In response, the women’s committee quickly raised money for a new facility, designed to be fireproof. Architect Lorentz Schmidt and builder George Siedhoff donated their services. When the building opened in August of that year, a supporter called it “the best summer home for sick babies west of Chicago.” 

“It was just an outpouring of care and concern for babies. It wasn’t huge, but Wichita wasn’t all that big either,” Willenberg said of the city, which then had about 72,000 residents. The building had room for 20 cribs.

“They did in three months what has taken us 10½ years — it was kind of depressing,” Willenberg jokingly added.

The Wichita Eagle regularly ran updates on babies in the camp, such as this one from the summer of 1923: “Baby Kenneth will have an operation once he has gained weight and is stronger.”

The building served as a summer baby camp until 1926, when the operation moved to Wesley’s new location on North Hillside. The building was then leased for a dollar a year to the Girl Scouts, who used it for day camps and troop activities for 75 years. Willenberg remembers packing her lunch for day camps at the Little Girl Scout House, from which Scouts would set off on hikes around Riverside Park. One estimate is that 30,000 Scouts passed through the Little House.

The Girl Scouts turned it back to the city in 2001. After sitting vacant for several years, the structure appeared headed for demolition. The sky showed through holes in the roof, termites had destroyed supports around the front and back doors, and concrete structures had crumbled away. 

Neighbors’ concerns brought it to the attention of the city’s historic preservation office in 2004. A couple years later, Morgan and Barbara Hammond, who also worked in the preservation office, wrote the application that got the building placed on the National Register of Historic Places. 

The two happened to be neighbors in North Riverside. In 2011, they joined with other neighbors to form the nonprofit Friends group. Willenberg took over as president a couple years later. Wichita attorney Jim Guy, who died in 2017, helped the group with legal matters while his fellow preservationist, Mike Seiwert, signed on as project architect. 

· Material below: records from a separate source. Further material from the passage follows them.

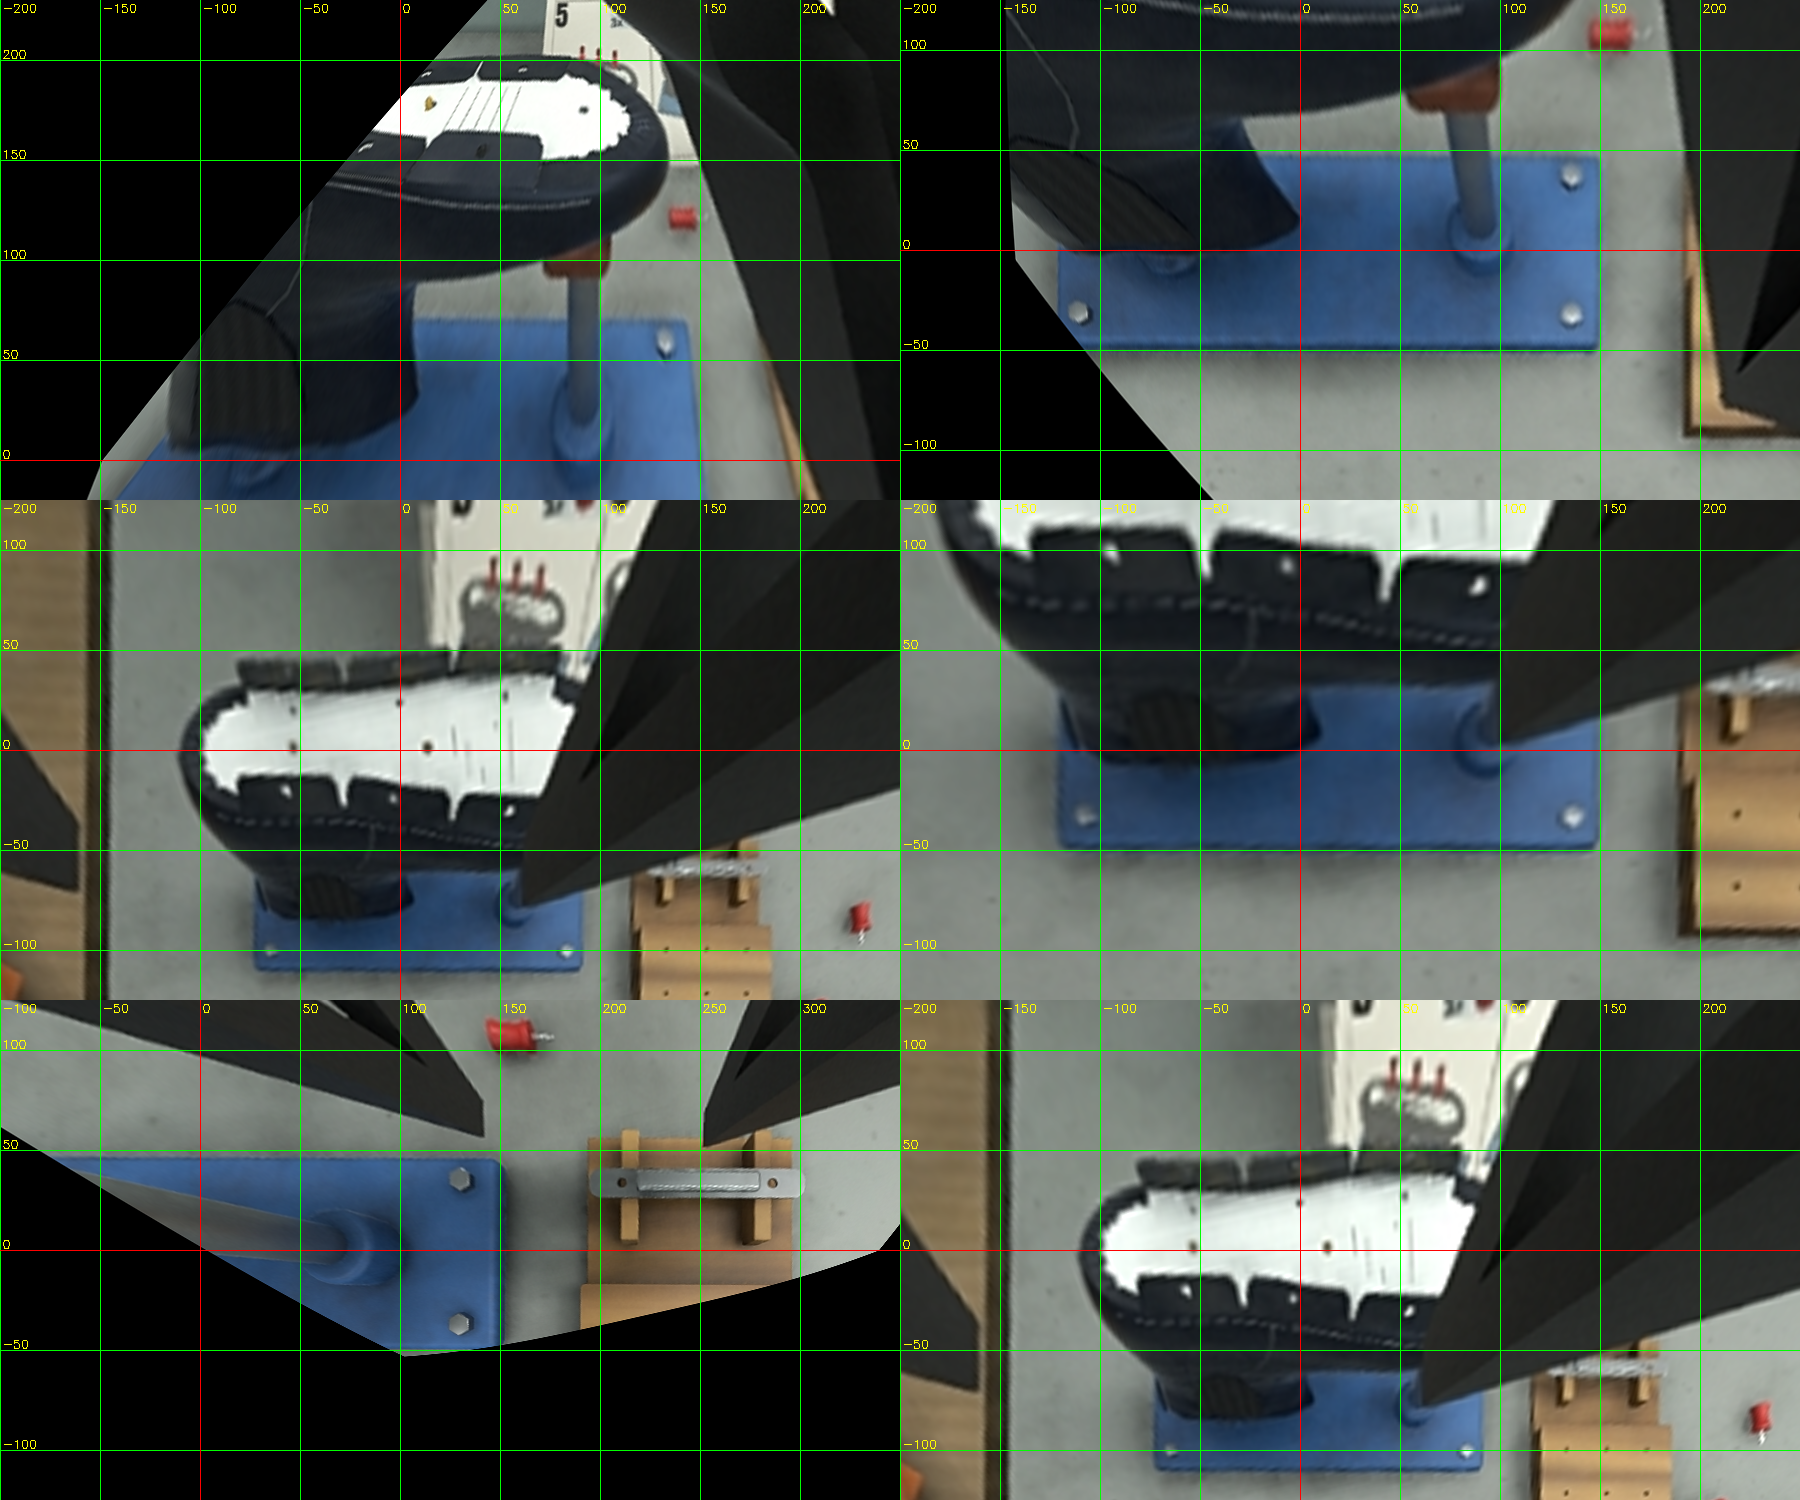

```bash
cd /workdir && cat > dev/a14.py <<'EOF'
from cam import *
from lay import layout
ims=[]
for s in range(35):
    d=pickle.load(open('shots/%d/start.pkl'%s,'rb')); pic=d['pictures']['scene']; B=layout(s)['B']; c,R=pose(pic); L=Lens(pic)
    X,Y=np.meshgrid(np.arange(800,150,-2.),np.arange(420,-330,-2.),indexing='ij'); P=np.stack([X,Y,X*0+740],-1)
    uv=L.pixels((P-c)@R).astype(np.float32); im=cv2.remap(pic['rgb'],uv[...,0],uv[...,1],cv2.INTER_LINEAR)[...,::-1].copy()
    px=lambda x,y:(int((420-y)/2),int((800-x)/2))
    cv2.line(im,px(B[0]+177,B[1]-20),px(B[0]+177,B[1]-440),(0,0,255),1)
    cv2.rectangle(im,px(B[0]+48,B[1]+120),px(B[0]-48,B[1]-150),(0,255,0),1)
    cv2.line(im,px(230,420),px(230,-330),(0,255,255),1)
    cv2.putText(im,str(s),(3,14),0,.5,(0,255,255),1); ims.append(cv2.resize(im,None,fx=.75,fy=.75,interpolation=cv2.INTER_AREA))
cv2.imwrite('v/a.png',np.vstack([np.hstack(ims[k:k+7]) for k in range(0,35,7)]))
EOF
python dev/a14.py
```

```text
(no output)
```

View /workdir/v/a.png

The group got a big boost two years later with a matching grant from the Heritage Trust Fund, which allowed it to re-roof the building with green clay tiles made by the same company that produced the originals. The Friends continued to raise money while devoting four to six hours to hands-on labor most Saturdays. Much of the work was done by six to eight regulars, all of them 60 or older, occasionally supplemented by 10 to 15 more volunteers.

Morgan noted that each of the 28 original triple-hung windows required at least 40 hours to restore. 

The exterior was painted, Craftsman-style window and door trim that had been covered by paneling restored, concrete floor polished, outside electric lines moved underground, a new sewer line installed, fireplace repaired, bathroom and kitchen stripped and outfitted. Another grant from the Heritage Trust provided storm windows. A heating and air company donated a geothermal system, and Willenberg said much of the work that had to be hired out was discounted.

“Concrete cutters would take off five hours of time (from their bill). Sheet rockers would give us 20 percent off. The sewer line guy did his work for free. The election union, plumbers and pipefitters all donated stuff to get it up and running.”

Hammond, the project historian and grant writer, continued to research the building. One person she interviewed was the twin of a woman who’d been cared for there as a baby. The pandemic set back work on the building about eight months, but other than a pergola or canopy to cover the back patio, it’s now substantially complete. 

David McGuire, the city’s superintendent for park maintenance and forestry, called it unusual for a private group to restore a public property. 

“They took on a pretty big endeavor and it took them, you know, some time because everything was based on donations,” he said. “They wanted to do a really good job of making it look new but making it look original, and that’s what they accomplished.”